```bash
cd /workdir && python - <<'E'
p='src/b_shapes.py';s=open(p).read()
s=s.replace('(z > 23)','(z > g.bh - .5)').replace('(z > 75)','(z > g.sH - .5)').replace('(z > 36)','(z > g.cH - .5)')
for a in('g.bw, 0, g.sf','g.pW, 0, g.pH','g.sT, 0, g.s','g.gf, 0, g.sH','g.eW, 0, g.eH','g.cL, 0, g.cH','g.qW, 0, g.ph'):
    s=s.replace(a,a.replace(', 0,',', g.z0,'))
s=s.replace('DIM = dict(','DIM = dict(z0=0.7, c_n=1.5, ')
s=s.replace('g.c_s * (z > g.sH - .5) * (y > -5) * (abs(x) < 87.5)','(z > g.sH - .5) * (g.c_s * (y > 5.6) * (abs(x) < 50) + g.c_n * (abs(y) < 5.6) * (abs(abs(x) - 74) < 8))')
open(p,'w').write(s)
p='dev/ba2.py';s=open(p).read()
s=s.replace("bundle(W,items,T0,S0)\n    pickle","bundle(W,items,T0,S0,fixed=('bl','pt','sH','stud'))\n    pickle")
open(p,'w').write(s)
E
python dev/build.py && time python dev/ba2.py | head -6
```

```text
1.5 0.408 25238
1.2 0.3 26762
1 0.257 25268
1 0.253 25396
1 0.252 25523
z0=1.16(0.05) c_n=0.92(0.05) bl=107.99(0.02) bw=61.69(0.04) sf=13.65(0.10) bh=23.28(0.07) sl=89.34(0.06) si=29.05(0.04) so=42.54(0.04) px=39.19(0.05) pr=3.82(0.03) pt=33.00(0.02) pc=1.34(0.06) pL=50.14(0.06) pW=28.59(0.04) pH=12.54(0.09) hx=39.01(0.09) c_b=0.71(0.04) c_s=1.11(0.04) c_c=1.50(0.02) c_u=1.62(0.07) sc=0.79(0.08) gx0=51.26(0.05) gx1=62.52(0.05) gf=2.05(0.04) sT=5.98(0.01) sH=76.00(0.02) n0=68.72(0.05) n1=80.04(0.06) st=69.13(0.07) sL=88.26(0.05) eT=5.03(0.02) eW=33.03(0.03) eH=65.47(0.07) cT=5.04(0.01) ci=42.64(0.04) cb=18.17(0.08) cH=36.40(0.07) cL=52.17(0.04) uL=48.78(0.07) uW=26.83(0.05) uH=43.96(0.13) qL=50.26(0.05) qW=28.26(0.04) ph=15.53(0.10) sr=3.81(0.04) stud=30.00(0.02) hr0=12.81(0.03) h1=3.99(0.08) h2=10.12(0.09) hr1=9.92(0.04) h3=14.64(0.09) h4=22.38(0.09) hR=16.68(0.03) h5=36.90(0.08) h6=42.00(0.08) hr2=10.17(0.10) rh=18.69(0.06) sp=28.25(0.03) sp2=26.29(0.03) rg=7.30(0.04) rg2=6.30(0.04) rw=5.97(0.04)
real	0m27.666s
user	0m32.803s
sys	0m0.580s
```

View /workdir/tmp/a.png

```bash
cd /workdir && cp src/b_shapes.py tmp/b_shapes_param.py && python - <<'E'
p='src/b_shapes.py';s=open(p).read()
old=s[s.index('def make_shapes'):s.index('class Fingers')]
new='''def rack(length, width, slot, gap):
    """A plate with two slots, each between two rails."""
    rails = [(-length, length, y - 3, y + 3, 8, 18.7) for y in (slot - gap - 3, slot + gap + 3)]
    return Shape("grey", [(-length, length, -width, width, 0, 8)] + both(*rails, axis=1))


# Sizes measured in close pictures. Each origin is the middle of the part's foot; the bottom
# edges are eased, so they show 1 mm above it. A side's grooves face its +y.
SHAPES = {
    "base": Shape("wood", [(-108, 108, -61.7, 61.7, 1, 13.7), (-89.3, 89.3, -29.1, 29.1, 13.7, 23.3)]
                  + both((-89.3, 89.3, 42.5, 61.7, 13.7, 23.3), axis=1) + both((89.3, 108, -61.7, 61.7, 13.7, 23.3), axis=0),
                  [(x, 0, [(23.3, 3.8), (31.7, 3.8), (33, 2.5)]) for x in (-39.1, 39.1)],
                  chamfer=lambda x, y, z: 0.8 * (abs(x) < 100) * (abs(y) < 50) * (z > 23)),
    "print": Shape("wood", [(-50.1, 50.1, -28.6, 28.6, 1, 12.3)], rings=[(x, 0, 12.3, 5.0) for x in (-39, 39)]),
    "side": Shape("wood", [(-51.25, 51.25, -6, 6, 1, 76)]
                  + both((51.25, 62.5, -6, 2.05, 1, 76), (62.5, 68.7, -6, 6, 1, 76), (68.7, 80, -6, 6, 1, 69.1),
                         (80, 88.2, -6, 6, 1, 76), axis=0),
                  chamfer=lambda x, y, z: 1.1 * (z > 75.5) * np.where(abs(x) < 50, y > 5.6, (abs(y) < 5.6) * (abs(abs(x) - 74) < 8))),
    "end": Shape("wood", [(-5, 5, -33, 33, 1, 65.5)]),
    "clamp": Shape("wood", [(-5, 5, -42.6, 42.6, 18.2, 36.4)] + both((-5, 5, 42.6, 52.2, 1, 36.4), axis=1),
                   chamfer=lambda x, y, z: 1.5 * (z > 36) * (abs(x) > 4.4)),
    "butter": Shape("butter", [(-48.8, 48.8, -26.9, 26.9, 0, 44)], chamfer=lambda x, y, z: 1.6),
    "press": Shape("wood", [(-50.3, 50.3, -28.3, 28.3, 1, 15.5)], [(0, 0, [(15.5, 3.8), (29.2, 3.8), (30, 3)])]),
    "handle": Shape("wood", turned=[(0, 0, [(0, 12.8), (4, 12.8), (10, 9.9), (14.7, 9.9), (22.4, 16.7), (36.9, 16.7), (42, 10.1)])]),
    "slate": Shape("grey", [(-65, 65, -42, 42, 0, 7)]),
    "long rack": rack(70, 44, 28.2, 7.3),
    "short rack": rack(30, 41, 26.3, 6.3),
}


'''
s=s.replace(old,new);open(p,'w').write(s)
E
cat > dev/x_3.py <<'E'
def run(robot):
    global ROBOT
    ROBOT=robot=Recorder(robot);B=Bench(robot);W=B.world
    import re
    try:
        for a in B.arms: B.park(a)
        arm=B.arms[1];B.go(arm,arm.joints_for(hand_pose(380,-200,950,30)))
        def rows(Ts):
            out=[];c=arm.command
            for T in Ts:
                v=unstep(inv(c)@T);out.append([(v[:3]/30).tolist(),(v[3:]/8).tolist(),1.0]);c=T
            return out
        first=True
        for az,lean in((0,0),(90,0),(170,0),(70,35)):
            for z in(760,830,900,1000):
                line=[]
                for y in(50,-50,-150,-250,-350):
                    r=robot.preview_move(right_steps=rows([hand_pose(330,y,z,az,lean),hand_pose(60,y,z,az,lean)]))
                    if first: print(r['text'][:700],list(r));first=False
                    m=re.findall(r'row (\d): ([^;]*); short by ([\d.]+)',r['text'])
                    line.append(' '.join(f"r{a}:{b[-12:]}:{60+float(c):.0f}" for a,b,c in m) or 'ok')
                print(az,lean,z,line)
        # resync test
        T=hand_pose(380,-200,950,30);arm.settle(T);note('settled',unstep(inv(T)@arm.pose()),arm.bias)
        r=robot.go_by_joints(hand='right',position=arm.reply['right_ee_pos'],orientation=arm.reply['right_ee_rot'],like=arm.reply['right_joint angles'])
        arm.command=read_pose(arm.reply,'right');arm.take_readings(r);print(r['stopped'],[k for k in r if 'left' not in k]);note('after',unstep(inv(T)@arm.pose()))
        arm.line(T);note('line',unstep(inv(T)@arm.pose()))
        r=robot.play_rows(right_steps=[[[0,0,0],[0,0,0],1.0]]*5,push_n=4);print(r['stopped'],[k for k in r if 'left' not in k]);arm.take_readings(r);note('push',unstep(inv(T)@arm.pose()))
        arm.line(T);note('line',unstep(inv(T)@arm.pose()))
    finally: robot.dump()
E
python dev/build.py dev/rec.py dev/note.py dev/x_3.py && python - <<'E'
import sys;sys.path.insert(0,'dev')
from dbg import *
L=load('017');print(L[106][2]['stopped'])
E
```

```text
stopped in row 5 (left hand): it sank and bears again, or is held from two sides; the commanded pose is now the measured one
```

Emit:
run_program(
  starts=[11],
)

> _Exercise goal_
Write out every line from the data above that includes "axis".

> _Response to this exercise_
    return Shape("grey", [(-length, length, -width, width, 0, 8)] + both(*rails, axis=1))
                  + both((-89.3, 89.3, 42.5, 61.7, 13.7, 23.3), axis=1) + both((89.3, 108, -61.7, 61.7, 13.7, 23.3), axis=0),
                         (80, 88.2, -6, 6, 1, 76), axis=0),
    "clamp": Shape("wood", [(-5, 5, -42.6, 42.6, 18.2, 36.4)] + both((-5, 5, 42.6, 52.2, 1, 36.4), axis=1),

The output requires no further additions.